The Baby Keeper! Designed to eliminate the hassel of where to put your baby while you pee! This special harness was made specifically for the purpose of hanging your youngster on the door of any public bathroom stall. While we do not recommend you place your purse in this location, due to the high rates of theft, we feel that your baby will be secure and comfortable hanging on the bathroom door while you drop a load! Also convientent for work at home parents who need a place to store the baby while completing those necessary filing tasks. Other uses may include: hanging your child on your own bathroom door so you can get that much needed bubble bath, storing your child in the closet while the boss is visiting for dinner, or hanging the child on the front door as a unique welcome wreath!

The Zaky Pillow! A uniquely designed pillow in the shape of human hands is perfectly designed for any parent who is infatuated with the Addam's Family! This pillow is specially made to provide the same comforting touch that Mommy or Daddy might provide. Perfect for the parents who simply cannot bother to hold their child. Also ideal for providing that special touch while Mommy and Daddy are off creating a little brother or sister.

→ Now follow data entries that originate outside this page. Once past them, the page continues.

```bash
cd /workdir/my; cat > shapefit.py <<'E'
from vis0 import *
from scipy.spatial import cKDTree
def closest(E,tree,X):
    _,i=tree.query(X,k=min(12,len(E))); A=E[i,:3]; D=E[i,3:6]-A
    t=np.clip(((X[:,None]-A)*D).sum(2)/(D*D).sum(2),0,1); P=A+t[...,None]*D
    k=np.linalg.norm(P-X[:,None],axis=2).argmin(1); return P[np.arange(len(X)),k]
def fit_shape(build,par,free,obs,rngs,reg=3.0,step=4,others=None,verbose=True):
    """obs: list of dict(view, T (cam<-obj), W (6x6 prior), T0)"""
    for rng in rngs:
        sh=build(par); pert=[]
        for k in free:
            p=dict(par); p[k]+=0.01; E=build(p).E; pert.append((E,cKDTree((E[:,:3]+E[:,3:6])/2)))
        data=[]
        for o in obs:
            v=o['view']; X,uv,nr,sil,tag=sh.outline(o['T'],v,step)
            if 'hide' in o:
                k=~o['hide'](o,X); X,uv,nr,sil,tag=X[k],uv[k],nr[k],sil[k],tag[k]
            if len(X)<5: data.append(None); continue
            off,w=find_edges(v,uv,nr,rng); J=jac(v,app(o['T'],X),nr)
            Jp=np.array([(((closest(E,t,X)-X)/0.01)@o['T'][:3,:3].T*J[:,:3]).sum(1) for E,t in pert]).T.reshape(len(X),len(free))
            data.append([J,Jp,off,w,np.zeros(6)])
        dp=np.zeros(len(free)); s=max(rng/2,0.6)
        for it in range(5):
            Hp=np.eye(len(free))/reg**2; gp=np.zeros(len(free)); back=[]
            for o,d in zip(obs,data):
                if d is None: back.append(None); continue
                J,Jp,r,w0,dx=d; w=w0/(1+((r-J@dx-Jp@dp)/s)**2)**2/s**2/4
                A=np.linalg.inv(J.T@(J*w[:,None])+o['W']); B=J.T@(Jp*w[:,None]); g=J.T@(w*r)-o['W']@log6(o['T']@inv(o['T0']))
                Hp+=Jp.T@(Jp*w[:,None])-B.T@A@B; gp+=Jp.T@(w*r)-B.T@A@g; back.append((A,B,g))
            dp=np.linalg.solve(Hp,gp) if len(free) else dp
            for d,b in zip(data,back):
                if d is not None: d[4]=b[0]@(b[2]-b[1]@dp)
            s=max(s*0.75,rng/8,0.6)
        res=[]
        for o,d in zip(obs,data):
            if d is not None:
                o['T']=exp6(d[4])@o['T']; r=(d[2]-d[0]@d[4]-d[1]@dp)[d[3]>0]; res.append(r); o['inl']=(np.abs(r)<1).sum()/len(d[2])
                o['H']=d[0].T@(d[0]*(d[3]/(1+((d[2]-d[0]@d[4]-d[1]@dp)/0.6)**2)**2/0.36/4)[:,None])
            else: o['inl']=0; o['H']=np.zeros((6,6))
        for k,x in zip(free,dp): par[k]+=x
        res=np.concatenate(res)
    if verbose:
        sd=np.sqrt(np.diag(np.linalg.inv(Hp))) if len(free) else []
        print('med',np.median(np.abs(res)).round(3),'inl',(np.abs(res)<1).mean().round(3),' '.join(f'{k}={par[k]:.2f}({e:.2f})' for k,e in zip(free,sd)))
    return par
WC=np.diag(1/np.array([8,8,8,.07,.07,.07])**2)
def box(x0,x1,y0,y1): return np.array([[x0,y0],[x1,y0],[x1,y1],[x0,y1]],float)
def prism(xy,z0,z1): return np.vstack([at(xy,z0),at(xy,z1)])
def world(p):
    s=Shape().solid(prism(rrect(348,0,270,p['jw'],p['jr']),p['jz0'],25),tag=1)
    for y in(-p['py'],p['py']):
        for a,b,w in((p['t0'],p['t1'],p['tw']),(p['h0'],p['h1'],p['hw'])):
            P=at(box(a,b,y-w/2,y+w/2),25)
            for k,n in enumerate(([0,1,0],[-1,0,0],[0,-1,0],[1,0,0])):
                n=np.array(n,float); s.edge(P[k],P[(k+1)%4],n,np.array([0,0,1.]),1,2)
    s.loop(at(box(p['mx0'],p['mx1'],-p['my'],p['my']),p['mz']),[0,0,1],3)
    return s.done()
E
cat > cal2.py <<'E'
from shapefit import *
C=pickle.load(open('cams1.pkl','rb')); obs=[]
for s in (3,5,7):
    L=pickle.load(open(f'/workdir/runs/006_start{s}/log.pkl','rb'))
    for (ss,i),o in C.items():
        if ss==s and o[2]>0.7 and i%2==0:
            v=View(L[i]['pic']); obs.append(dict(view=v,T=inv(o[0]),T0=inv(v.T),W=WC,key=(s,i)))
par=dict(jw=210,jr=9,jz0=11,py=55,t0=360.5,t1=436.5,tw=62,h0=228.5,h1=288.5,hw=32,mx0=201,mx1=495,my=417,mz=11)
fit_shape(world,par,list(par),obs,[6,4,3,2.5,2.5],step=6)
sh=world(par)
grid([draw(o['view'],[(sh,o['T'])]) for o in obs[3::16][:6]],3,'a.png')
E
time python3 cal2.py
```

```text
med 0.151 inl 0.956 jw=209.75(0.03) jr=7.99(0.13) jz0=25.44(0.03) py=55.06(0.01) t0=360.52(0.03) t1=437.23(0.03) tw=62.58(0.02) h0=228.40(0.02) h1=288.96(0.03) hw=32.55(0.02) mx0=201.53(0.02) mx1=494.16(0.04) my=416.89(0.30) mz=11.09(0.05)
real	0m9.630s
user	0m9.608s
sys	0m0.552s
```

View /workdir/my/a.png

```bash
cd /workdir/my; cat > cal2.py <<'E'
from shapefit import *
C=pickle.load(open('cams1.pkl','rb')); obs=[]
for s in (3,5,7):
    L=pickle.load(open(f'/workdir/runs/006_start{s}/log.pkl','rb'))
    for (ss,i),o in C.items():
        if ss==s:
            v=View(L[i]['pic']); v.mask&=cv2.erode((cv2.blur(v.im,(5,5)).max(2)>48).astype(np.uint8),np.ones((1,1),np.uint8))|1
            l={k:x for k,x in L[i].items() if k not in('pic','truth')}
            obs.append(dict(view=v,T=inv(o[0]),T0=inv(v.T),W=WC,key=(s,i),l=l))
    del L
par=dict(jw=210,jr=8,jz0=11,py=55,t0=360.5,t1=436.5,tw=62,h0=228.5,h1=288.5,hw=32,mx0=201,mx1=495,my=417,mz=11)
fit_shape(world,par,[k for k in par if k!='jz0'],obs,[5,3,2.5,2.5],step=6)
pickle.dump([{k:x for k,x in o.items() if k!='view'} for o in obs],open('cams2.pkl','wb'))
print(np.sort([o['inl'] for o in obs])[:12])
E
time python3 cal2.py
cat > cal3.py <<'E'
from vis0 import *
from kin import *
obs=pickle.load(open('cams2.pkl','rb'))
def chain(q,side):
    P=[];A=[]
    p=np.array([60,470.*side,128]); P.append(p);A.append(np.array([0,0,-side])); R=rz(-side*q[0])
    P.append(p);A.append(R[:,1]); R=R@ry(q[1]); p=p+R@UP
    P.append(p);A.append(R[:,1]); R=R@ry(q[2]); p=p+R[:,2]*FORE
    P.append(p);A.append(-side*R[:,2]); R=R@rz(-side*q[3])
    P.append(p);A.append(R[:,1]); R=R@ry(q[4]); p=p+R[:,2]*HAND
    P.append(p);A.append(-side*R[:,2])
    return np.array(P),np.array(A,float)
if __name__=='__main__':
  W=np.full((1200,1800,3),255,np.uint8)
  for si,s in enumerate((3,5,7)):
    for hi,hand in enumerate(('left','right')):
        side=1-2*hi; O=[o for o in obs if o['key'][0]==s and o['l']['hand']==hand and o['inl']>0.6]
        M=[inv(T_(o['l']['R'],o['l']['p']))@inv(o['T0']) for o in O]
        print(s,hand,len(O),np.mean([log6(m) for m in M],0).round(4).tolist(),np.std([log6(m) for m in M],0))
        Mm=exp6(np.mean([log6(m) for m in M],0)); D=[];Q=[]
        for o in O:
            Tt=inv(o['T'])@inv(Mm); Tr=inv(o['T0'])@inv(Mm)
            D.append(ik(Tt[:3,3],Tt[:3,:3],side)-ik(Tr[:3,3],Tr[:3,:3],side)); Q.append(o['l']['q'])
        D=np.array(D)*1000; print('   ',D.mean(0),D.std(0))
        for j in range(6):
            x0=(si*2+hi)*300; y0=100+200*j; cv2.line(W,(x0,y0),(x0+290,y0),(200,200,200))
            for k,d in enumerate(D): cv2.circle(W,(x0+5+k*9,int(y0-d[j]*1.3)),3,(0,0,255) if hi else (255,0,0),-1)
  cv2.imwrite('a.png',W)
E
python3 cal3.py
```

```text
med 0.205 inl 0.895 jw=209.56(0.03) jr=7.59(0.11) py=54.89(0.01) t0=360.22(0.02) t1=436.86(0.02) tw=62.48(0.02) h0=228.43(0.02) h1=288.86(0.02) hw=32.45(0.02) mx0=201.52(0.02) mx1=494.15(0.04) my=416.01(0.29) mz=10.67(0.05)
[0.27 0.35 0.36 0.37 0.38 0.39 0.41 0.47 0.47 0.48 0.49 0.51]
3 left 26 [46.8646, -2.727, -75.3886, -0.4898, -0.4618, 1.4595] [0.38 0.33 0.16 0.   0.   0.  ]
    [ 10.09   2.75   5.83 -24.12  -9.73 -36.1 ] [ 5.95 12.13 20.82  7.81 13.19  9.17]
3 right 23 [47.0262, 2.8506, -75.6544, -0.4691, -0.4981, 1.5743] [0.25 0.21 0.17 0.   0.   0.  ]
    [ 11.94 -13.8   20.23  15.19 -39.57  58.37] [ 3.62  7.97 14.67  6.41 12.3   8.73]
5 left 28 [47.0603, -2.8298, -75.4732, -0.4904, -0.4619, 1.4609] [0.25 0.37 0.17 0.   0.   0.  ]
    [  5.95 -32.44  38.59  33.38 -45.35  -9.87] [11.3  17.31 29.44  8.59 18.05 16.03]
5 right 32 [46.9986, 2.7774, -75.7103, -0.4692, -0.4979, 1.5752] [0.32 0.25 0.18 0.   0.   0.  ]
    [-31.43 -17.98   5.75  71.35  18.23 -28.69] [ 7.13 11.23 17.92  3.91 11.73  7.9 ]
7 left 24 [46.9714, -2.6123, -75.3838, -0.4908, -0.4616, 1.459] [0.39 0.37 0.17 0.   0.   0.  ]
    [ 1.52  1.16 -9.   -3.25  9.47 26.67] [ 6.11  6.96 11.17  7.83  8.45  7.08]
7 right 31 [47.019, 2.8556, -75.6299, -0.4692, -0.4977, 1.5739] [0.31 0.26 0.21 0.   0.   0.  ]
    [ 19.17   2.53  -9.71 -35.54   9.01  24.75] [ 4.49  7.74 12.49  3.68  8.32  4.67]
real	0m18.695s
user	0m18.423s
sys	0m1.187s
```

The Walk-O-Long. Another Hand's Free Parenting device, designed for parents who feel that actually touching their child will create a psychological complex. This soft, comfortable, bungee cord will allow you to pick your toddler up off the floor during that clumsy learning to walk stage. No more stooping over to comfort a boo boo. Simply yank on the Walk-O-Long and your toddler will be up and running again in no time. This device is useful for children up to the age of 10. It can substitute as a leash when taking your child out in public and is ideal for helping to steady a child who is learning to roller skate. The Walk-O-Long is the perfect gift for any parent who is dreadfully afraid of catching some horrible germ from their young child. No more need for that dangerous parent-child contact.

And finally, for the parent who simple does not have the time to bother with feeding time. We bring you the Pacifier Sipper! Put that sucking action to good use with this specially designed pacifier straw. Perfect for parents who's schedules are too busy to tend to their child's basic needs. Just pop in the binky and be on your way! Also ideal for parents who don't mind if their thirteen year old is running around with a pacifier in their mouth and no comprehension of how to use a cup. This fantastic product is brought to you by the makers of Beer Helmets! We guarantee your child will fit right in at any hillbilly gathering where men wear beer cans on their heads and drink out of them with straws. Finally, Daddy and Baby can bond over meal time.


Anonymous said...

Ok, I'm telling you whoever created this crap is an idiot. The sad thing is they are pry rich idiots because people will buy this junk. I CAN NOT BELIEVE THIS CRAP IS FOR REAL.
I bathed you in a bucket before it was the in thing. IT WAS CALLED "WE ARE POOR".

Piink said...

I like the baby keeper. Where would you put your infant while your toddler pees in a public bathroom?